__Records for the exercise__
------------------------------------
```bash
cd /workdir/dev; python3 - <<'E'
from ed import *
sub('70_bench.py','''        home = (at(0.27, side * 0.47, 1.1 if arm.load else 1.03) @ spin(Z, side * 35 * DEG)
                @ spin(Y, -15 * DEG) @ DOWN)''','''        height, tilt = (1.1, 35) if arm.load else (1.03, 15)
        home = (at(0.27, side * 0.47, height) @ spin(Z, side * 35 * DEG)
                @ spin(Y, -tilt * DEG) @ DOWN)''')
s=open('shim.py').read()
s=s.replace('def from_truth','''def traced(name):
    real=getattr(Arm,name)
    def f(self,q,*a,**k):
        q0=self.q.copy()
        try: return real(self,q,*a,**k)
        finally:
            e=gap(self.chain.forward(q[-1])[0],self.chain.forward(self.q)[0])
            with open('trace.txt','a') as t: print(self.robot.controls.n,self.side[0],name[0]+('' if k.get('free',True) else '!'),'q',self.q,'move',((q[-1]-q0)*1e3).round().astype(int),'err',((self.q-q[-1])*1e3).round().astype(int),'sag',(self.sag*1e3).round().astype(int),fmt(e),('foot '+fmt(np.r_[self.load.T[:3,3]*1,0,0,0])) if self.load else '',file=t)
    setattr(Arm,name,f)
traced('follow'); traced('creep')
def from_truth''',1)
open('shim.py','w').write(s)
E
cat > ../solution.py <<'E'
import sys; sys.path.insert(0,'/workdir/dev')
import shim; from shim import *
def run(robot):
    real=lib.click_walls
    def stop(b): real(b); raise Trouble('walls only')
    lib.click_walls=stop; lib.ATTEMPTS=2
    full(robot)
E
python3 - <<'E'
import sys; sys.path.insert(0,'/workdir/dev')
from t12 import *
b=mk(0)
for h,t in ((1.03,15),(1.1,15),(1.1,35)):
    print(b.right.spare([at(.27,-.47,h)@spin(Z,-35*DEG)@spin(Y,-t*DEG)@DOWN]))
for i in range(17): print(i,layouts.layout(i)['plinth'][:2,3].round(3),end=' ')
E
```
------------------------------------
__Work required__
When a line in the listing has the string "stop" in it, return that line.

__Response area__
    def stop(b): real(b); raise Trouble('walls only')
    lib.click_walls=stop; lib.ATTEMPTS=2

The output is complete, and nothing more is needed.